Le troisième point qui a captivé M. l’ambassadeur du soleil levant, c’est l’histoire. C’est de l’histoire entre son pays et l’Algérie dont il s’agit. En effet, il vient de conclure sa mission dans le pays par l’écriture d’un livre chez l’éditeur « Casbah Éditions » qui a pour titre « Le Japon et l'Algérie, une histoire de 50 ans d'amitié ». Il a tenu enfin le défi d’écrire en 3 ans un livre sur l’Algérie en trois versions différentes (japonaise, arabe et française) comme il le projetait dans sa lettre n°8 de mai 2014 et  titrée : « Connaître un pays ».

Depuis le début officiel de sa mission en octobre 2011, M. L’ambassadeur a diffusé 3 messages au cours de sa première année et neuf lettres lors de ces deux dernières années [5]. Je suis étonné par une telle prolifération en dépit d’une réduite communauté japonaise en Algérie. Chacune de ces lettres porte un numéro et un titre. À part celles que j’ai citées plus haut, les autres sont nommées respectivement dans l’ordre de leur parution par : « les deux raisons du développement économique du Japon », « la force des cultures », « la force de la technologie », « abenomics qui démarre l'économie japonaise », « absurde », « l'égalité ou la compétition », et « connaître un pays ». Comme vous le constatez, c’est tout un programme où il a évoqué la culture algérienne à travers « nedjma » de Kateb Yacine et qu’il pense être la réponse de l’auteur Algérien à « l’étranger » d’Albert Camus ou encore qu’il prône les échanges entre les différentes cultures.

Par ailleurs, il a essayé de faire connaître son pays et surtout la question de savoir comment le Japon est-il devenu la troisième puissance économique mondiale.
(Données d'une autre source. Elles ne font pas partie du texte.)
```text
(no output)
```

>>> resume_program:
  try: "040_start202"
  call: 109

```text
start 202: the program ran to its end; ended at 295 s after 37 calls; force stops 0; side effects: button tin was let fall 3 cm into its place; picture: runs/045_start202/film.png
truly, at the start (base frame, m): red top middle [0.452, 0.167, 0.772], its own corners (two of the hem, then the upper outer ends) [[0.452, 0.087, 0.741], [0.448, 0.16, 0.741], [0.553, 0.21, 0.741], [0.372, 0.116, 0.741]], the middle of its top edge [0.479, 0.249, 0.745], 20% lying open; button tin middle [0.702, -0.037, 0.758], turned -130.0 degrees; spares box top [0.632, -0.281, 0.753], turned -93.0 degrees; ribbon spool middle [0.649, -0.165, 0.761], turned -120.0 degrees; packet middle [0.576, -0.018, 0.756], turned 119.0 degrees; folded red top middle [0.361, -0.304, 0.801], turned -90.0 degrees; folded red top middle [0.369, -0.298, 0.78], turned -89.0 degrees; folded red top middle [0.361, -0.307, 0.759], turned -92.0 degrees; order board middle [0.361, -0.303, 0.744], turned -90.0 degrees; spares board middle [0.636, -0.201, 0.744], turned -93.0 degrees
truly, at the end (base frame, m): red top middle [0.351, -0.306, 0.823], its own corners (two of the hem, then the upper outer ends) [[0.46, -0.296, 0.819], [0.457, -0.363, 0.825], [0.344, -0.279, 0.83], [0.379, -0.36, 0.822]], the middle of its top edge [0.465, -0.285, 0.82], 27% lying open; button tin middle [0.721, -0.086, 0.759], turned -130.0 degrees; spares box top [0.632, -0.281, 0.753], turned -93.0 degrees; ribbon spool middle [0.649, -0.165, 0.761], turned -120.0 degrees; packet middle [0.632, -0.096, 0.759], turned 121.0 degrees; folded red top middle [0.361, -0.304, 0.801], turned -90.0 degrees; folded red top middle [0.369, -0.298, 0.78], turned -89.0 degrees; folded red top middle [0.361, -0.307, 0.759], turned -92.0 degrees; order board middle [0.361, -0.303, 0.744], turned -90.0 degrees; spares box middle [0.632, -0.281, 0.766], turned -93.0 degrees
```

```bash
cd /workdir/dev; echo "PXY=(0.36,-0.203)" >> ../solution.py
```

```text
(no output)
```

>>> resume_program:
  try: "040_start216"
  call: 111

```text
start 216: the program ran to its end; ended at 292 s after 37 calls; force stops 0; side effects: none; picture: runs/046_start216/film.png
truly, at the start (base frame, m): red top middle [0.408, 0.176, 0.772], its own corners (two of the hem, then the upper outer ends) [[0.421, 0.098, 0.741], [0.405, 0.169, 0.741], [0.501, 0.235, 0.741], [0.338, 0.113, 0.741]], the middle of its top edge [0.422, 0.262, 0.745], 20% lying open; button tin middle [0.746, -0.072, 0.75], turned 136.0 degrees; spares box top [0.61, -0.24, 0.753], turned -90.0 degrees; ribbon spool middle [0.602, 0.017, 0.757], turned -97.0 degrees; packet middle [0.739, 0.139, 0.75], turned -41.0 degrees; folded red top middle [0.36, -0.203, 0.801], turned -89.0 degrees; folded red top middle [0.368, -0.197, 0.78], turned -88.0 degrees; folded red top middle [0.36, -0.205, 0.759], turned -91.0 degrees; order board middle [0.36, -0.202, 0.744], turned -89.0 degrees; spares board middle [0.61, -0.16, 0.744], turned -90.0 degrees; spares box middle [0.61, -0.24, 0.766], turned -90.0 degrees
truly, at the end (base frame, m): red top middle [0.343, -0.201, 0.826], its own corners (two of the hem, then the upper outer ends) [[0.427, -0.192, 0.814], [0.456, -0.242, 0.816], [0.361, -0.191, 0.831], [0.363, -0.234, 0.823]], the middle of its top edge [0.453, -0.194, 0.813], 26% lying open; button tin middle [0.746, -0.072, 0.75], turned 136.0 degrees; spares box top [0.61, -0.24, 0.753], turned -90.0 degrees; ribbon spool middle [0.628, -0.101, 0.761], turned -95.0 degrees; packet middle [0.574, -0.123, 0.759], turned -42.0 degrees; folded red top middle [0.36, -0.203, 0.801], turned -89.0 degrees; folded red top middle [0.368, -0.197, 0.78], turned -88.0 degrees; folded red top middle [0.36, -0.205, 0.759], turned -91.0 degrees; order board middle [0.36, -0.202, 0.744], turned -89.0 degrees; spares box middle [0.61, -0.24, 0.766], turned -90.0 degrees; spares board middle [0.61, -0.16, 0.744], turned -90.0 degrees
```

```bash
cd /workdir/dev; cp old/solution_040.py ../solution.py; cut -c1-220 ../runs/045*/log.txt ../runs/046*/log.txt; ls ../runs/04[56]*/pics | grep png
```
Il a tenté d’y répondre brièvement dans un paragraphe en écrivant : « le Japon a mis en œuvre la politique qui s’intitule : « la technologie Occidentale avec l’âme japonaise ». Nous avons essayé de garder l’âme de la culture japonaise, tout en important la technologie européenne et américaine. Si vous allez au Japon, vous remarquerez tout de suite que la culture ou la tradition demeure présente malgré le développement économique du pays. ». Il rajoute plus loin qu’il est convaincu que l’Algérie développera son économie avec l’âme algérienne.

Enfin, pour expliquer dans sa première lettre datée de septembre 2012, les deux raisons du développement économique du Japon, il répond qu’elles sont dues à la libéralisation des initiatives dans le choix du peuple et l’éducation.  Il n’y a pas de meilleure conclusion sur l’éducation que de citer cet exemple qu’il décrit sur les Samouraïs, ses ancêtres : « À l’époque des Samouraïs, un pays a perdu une bataille et le peuple a souffert de la pénurie alimentaire. Un pays ami lui a offert 100 grands sacs de riz. Beaucoup de gens ont demandé la distribution immédiate du riz. Mais le chef Samouraï a refusé la distribution et a proposé de construire une école en vendant du riz. Il a dit : si on mange du riz maintenant, il disparaît tout de suite. Mais si on l’utilise pour l’éducation, il deviendra 10 000 ou 100 000 sacs de riz dans l’avenir.».

Cela donne beaucoup à méditer sur l’état d’esprit du Japon qui se ressource indéniablement de son passé dans lequel il puise toutes ses forces et son énergie actuelles. C’est sans aucun doute cela le miracle japonais.